Is the Tank Half Full? Or. . .?
Is the Tank Half Full? Or. . .?
Each week I get a report on the state of gasoline prices in Detroit and the outlook for what’s likely to occur from GasBuddy.com. And for the week of June 4 (the day this is being written), gasoline prices in the area are down. GasBuddy.com finds that as of June 3, prices “were 47.0 cents per gallon lower than the same day one year ago and are 17.8 cents per gallon lower than a month ago.”
So that’s the half-full part. Who doesn’t want to pay less for gasoline?
But then when we get to some of the analysis provided by Patrick DeHaan, the firm’s senior petroleum analyst, things begin to be a bit mixed. That is, he pointed out, “With significant downward pressure on oil prices last week, motorists will continue to see prices sliding east of the Rockies, and even the West Coast will start to get in on the action, thanks to a supply situation that appears to be turning around.” That, of course, is good news. More supply is a good thing.
Speaking of the supply, according to the U.S. Energy Information Agency, “At almost 2.5 million bbl/d in the first quarter of 2012, Canada is by far the United States' top crude supplier, with Saudi Arabia a distant second at 1.4 million bbl/d. But the latter, too, has sent increasing volumes of crude to the United States in recent months, with first-quarter average imports up by 294,000 bbl/d year-over-year.” Again, good, especially the Canadian part, vis-à-vis the supply.
But DeHaan went on to add, “Also pushing down oil prices last week was a frightening jobs report, as well as continued concerns about European debt problems.” In other words, there is a slowdown in the U.S. economy, which means that less oil is being consumed, which increases the supply, which decreases the price—for those who can buy it. And the situation in Europe is largely a financial mess, which has a number of consequences, including those that have an effect on their sourcing of energy supplies.
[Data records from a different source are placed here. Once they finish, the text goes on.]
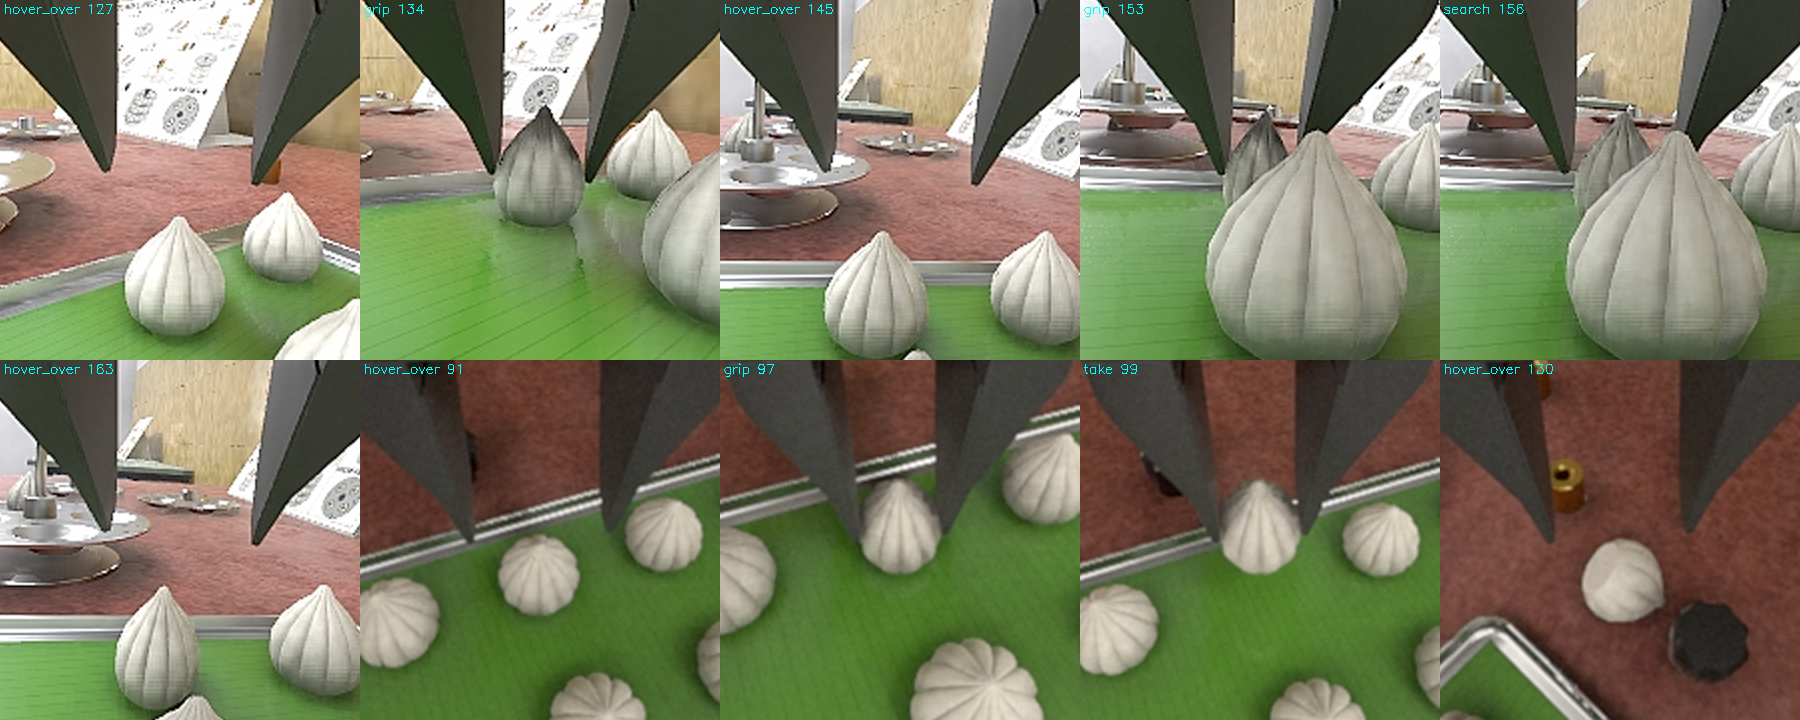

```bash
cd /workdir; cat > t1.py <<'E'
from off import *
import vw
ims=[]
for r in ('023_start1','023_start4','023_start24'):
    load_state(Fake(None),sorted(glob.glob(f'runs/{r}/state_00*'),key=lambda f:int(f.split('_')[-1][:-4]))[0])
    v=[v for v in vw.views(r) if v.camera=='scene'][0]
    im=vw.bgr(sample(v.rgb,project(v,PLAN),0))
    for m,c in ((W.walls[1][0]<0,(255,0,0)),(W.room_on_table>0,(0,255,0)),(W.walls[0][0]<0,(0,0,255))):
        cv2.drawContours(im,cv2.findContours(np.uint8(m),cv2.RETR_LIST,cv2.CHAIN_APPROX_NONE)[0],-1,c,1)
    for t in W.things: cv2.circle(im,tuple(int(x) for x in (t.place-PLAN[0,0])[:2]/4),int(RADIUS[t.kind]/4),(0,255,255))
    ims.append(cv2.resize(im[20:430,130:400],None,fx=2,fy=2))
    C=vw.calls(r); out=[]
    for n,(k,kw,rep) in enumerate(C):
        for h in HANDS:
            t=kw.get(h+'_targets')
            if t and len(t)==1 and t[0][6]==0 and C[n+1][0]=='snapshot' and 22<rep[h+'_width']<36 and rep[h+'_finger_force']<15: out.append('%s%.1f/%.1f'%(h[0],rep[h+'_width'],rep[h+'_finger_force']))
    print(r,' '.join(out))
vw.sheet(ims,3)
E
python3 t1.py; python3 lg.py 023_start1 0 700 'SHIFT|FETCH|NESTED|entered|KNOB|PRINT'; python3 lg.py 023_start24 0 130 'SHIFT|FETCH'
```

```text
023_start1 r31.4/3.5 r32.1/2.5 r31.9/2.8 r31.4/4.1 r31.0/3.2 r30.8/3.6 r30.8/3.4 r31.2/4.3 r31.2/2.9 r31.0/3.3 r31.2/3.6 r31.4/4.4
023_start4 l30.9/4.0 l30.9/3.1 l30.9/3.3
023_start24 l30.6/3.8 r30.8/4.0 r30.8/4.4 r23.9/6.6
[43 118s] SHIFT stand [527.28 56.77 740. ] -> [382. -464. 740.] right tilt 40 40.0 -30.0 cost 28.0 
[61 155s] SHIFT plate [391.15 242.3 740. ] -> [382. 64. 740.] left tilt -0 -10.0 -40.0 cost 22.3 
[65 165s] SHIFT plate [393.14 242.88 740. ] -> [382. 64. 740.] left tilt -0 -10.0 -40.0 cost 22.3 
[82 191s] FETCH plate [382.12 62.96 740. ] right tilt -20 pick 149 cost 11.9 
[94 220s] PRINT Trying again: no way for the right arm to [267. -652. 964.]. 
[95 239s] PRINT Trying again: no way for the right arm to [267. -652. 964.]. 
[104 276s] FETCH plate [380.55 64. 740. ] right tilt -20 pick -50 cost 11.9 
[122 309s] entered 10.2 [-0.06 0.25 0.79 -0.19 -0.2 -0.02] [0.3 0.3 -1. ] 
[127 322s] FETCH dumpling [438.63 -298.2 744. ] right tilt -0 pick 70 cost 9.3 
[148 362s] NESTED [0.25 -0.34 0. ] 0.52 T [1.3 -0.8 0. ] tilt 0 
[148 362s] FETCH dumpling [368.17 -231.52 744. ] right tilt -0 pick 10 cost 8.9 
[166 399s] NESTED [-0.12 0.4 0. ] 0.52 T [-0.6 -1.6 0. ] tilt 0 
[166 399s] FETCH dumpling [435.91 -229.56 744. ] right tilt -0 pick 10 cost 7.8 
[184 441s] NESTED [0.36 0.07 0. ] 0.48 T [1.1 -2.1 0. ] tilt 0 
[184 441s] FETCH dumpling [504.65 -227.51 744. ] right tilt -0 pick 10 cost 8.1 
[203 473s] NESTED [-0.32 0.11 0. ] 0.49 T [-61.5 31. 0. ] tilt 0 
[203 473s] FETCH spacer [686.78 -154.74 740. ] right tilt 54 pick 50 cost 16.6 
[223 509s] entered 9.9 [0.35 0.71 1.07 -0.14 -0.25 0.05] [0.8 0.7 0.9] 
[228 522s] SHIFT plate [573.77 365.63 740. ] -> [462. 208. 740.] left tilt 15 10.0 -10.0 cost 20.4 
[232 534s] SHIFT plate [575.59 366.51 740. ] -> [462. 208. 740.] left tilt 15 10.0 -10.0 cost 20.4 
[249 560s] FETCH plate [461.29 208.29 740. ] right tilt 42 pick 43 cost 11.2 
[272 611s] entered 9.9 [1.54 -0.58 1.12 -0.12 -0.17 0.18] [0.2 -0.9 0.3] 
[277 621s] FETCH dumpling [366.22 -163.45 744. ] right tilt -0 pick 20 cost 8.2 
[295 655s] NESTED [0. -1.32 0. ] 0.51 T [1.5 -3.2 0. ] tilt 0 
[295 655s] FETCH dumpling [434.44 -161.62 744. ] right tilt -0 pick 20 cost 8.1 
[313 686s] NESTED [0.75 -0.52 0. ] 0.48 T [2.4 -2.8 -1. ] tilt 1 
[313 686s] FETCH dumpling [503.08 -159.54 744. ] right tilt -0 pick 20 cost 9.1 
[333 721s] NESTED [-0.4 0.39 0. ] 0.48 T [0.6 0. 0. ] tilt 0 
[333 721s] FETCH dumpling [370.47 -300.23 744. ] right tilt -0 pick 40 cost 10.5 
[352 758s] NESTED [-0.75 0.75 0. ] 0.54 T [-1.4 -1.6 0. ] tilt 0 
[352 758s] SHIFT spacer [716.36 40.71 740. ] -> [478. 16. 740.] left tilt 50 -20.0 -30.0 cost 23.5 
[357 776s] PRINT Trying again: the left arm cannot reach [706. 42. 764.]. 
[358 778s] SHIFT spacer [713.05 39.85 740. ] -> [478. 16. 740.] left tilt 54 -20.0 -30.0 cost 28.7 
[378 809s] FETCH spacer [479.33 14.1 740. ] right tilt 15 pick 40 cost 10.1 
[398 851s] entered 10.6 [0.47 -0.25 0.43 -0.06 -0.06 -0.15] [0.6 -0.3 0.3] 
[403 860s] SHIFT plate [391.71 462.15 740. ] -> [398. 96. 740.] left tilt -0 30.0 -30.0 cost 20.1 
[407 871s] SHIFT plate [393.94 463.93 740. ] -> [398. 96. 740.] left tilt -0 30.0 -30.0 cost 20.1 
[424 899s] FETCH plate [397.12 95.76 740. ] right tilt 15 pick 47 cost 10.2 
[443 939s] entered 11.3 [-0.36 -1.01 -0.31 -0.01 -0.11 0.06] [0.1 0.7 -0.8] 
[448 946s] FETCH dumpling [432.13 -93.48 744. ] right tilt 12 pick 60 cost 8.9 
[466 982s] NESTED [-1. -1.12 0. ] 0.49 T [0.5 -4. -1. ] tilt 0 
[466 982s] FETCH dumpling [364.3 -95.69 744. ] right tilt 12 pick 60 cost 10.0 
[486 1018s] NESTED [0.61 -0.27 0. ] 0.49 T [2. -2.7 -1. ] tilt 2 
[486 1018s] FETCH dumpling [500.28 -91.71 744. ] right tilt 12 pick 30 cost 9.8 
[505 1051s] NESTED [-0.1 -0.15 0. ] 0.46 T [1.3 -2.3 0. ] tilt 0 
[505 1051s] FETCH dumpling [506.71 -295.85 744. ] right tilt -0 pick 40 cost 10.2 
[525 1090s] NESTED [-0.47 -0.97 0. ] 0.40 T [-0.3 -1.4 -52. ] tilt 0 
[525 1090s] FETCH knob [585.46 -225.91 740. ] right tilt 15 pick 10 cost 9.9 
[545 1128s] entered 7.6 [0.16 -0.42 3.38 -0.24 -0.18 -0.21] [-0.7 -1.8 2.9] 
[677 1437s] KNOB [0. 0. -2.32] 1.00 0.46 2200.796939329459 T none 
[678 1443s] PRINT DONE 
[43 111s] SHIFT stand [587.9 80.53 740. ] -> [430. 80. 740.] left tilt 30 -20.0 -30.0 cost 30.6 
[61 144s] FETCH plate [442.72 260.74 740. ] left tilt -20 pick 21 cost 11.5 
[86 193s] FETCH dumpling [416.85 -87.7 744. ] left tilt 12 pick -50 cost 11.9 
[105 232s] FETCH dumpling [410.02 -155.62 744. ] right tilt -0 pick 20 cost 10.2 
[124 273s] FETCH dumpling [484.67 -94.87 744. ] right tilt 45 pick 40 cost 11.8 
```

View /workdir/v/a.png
In addition to which, the Chinese economy is slowing of late, which is good from the standpoint of the availability of oil on the world market (don’t forget that it is the largest vehicle market in the world right now and it has been growing at an amazingly extraordinary rate; now it is probably just extraordinary).
So while there is increased production of crude from places like Canada and Saudi Arabia, there is also a real or anticipated decreased demand. This is the half-empty part.
One of the consequences of this decrease in oil prices may be that consumers begin to feel that holding off on that F-150 (with the V8, not the EcoBoost) or Cadillac Escalade is something that they no longer need to do (this category of consumers, of course, consists of those who continue to be employed). So this ups the demands for the full-size vehicles, which ups the production of said vehicles.
But then, let’s posit, that (1) the U.S. economy gets stronger; (2) the Euros get their financial house in order; (3) the Chinese get back on track; (4) and/or something goes awry in the Middle East and Saudi production is affected.
Any of these can have the consequence of driving the cost of gasoline back up.* And chances are, those people with the full-size vehicles aren’t going to be so happy, anymore. And there is the very real risk that OEMs who were happily cranking up the production of full-size trucks will find that the market has shifted to mid-sized cars and crossovers.
This means things are less than half-empty.
Here’s hoping that the executives running the North American car companies do a better job of managing their supplies and expectations than those who were evidently fitted with rose-colored glasses and in charge just a very few years ago.
*Note: This is not to argue against an improving U.S. economy, a solution to the Euro debt crisis, GM selling more Buicks and whatnot in Beijing, or for a crisis in the Middle East. It is to point out that there are a variety of factors that can have an almost-immediate effect on what you pay at the pump.